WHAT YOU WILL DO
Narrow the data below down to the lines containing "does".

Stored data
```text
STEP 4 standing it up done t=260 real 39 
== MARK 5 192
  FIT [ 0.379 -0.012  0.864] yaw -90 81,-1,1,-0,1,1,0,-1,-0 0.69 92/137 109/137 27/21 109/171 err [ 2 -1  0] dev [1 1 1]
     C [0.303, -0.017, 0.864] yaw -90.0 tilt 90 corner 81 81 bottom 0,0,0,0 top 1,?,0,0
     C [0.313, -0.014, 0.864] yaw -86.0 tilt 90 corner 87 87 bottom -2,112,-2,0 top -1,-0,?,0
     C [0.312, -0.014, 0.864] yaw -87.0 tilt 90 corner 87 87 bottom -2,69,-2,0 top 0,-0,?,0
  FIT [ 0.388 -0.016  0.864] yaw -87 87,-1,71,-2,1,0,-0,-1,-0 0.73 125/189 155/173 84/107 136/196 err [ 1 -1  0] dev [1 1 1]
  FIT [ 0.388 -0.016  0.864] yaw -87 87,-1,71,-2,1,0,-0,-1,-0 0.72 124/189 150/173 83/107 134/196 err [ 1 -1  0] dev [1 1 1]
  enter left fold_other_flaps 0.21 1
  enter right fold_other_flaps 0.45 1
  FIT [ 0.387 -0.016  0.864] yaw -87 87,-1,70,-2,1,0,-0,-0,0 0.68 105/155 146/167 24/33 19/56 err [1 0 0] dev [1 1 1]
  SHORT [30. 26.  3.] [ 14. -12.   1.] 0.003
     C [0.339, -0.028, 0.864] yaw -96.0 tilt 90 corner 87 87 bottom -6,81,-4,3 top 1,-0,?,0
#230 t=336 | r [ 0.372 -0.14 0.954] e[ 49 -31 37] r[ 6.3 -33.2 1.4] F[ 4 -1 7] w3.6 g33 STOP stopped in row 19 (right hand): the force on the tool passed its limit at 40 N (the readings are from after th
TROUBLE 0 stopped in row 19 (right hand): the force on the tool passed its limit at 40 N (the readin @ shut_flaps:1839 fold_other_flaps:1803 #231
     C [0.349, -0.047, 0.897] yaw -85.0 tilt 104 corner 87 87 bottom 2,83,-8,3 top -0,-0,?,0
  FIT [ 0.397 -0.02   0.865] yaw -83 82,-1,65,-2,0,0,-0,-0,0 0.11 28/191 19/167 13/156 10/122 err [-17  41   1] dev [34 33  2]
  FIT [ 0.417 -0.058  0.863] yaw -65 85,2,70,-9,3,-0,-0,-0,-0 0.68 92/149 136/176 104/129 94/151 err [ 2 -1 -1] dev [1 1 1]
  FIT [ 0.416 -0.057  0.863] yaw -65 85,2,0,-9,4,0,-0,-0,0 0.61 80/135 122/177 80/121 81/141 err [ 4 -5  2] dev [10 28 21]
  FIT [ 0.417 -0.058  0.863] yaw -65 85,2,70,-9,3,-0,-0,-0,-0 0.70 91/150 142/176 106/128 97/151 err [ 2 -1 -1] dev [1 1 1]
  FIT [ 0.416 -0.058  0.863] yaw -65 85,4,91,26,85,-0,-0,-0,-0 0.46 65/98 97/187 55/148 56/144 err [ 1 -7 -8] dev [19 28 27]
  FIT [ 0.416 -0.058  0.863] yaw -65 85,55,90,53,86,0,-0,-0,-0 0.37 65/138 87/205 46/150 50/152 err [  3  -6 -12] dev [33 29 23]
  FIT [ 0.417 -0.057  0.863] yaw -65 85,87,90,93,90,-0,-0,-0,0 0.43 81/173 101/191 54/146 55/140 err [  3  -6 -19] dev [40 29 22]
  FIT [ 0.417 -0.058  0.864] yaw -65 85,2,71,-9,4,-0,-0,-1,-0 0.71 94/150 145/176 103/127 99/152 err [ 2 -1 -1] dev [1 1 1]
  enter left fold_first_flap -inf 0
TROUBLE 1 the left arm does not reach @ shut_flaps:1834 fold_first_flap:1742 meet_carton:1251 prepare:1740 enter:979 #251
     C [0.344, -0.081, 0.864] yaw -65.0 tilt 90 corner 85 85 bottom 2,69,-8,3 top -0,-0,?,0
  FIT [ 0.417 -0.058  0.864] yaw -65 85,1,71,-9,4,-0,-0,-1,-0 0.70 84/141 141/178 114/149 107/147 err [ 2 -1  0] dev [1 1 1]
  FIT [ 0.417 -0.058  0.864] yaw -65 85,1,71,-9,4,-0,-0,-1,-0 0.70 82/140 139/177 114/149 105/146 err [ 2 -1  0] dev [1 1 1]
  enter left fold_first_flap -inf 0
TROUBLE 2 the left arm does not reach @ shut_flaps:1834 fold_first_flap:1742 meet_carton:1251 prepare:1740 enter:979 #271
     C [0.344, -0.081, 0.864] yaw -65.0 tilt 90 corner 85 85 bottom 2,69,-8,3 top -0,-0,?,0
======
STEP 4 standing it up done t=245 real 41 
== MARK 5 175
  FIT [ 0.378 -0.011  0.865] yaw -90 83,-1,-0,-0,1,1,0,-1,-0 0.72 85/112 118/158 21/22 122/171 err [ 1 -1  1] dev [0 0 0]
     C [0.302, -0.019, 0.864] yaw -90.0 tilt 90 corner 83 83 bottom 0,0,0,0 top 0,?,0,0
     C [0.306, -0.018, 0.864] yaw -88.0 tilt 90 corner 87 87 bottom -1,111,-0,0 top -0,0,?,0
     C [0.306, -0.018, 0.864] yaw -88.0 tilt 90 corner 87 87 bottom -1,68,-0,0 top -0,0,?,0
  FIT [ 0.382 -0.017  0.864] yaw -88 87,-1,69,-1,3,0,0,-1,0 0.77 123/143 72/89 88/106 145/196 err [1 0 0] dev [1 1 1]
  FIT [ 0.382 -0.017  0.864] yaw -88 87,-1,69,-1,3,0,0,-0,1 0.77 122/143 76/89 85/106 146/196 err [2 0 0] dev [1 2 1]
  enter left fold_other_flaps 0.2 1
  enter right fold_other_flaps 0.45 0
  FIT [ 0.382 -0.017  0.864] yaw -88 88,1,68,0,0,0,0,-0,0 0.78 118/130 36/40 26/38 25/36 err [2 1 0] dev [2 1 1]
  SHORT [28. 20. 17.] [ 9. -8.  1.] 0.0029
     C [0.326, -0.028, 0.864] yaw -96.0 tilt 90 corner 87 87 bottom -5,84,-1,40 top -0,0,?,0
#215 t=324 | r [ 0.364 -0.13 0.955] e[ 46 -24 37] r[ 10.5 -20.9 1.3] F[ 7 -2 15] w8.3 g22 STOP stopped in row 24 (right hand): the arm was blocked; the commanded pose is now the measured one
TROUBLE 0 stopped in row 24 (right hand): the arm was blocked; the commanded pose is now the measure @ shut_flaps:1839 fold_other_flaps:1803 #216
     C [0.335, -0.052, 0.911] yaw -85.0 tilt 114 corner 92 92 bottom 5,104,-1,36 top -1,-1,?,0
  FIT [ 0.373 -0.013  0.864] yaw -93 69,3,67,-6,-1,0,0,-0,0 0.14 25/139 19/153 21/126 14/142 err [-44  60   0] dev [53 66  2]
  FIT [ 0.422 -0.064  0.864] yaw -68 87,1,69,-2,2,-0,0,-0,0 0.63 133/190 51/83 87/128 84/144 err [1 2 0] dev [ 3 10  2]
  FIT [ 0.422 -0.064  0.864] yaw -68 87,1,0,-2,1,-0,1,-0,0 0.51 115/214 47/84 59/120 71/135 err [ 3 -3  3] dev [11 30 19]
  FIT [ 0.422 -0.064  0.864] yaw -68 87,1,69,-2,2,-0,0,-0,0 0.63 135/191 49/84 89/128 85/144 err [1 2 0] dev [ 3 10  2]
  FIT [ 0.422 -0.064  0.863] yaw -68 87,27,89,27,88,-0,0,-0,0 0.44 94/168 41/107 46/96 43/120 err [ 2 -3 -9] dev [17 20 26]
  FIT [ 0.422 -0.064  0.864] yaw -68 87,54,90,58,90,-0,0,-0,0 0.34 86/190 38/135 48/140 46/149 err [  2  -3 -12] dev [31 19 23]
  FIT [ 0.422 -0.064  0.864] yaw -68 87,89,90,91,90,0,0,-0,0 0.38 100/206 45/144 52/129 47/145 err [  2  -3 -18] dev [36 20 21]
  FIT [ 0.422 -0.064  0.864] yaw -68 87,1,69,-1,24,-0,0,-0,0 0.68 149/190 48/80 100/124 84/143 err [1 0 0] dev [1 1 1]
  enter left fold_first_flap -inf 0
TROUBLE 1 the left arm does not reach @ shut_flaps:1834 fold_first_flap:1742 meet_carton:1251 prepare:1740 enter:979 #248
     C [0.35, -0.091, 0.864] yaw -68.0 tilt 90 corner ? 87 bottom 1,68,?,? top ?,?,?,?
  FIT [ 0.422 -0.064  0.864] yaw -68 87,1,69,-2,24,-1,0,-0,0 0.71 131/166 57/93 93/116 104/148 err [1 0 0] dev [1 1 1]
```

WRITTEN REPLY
TROUBLE 1 the left arm does not reach @ shut_flaps:1834 fold_first_flap:1742 meet_carton:1251 prepare:1740 enter:979 #251
TROUBLE 2 the left arm does not reach @ shut_flaps:1834 fold_first_flap:1742 meet_carton:1251 prepare:1740 enter:979 #271
TROUBLE 1 the left arm does not reach @ shut_flaps:1834 fold_first_flap:1742 meet_carton:1251 prepare:1740 enter:979 #248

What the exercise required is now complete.